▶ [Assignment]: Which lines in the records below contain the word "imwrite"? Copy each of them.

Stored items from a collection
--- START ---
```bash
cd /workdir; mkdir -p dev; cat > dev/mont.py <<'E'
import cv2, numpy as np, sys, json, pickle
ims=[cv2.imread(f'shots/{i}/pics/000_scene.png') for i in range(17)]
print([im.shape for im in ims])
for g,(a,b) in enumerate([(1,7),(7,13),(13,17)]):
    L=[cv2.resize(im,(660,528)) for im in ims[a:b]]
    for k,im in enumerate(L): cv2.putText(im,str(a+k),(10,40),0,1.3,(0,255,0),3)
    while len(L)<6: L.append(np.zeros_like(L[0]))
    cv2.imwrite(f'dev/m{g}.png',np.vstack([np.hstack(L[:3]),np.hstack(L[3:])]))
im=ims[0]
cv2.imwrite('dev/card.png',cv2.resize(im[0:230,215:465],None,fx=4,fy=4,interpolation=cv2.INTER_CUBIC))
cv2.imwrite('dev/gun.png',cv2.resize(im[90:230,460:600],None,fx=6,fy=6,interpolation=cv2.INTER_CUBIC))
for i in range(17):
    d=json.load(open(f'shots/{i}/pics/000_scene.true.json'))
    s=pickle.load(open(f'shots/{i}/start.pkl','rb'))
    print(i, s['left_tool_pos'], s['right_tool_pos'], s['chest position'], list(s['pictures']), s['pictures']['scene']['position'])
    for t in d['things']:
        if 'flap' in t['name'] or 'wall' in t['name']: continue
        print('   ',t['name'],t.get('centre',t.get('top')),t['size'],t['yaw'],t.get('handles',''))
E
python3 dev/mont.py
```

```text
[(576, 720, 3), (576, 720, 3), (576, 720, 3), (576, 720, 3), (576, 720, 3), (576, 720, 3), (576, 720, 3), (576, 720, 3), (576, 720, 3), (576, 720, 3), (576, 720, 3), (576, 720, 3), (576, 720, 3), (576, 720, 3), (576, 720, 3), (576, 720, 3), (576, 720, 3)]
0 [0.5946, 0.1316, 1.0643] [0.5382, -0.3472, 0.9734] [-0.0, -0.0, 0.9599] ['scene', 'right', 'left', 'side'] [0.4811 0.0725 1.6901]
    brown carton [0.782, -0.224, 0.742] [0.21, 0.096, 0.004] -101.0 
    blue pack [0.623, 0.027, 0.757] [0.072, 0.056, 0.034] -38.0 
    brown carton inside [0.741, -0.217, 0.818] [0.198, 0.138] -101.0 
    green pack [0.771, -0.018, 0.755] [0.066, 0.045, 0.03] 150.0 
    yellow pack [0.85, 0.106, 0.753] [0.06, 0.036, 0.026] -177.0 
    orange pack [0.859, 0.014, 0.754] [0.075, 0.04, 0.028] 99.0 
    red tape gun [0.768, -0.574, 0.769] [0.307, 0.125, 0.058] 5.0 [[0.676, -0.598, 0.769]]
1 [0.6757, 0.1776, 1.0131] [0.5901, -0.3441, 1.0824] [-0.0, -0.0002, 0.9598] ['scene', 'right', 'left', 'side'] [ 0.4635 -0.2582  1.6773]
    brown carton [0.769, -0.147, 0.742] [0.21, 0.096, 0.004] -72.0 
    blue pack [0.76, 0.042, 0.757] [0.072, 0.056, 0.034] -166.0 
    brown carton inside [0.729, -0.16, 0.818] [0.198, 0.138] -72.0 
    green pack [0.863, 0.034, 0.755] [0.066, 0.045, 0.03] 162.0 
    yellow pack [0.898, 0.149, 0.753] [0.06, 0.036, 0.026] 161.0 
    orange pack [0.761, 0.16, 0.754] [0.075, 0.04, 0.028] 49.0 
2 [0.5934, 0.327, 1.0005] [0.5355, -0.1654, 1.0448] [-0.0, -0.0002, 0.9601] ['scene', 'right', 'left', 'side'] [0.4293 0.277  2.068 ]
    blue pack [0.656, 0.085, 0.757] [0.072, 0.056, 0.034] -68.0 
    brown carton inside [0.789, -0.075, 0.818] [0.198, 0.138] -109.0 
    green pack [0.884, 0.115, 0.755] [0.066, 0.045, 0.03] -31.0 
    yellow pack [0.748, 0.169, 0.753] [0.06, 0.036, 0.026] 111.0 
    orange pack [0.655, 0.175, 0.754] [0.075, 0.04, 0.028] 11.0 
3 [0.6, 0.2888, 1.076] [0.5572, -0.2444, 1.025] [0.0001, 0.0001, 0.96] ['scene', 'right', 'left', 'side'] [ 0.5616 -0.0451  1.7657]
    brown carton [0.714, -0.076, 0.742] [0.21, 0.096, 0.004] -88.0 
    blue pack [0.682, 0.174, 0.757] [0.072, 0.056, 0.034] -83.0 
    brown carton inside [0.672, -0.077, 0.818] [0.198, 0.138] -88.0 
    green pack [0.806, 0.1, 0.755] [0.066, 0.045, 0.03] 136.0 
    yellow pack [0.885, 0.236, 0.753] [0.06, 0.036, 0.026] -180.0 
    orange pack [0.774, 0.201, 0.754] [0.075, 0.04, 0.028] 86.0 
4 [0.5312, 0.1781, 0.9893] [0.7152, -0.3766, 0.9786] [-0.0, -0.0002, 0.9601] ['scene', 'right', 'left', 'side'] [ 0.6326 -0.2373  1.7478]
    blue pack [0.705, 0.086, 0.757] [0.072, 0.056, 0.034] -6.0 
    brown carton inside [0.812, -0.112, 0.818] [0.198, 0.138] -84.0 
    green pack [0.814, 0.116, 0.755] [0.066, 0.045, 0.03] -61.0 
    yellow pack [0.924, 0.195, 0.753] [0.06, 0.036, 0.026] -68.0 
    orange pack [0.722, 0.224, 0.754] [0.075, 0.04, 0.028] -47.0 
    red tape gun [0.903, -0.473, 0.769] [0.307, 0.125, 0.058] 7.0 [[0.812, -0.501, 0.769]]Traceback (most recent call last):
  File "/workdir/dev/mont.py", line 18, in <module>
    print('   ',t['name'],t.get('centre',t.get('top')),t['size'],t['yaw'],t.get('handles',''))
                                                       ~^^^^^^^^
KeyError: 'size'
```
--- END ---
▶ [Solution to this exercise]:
    cv2.imwrite(f'dev/m{g}.png',np.vstack([np.hstack(L[:3]),np.hstack(L[3:])]))
cv2.imwrite('dev/card.png',cv2.resize(im[0:230,215:465],None,fx=4,fy=4,interpolation=cv2.INTER_CUBIC))
cv2.imwrite('dev/gun.png',cv2.resize(im[90:230,460:600],None,fx=6,fy=6,interpolation=cv2.INTER_CUBIC))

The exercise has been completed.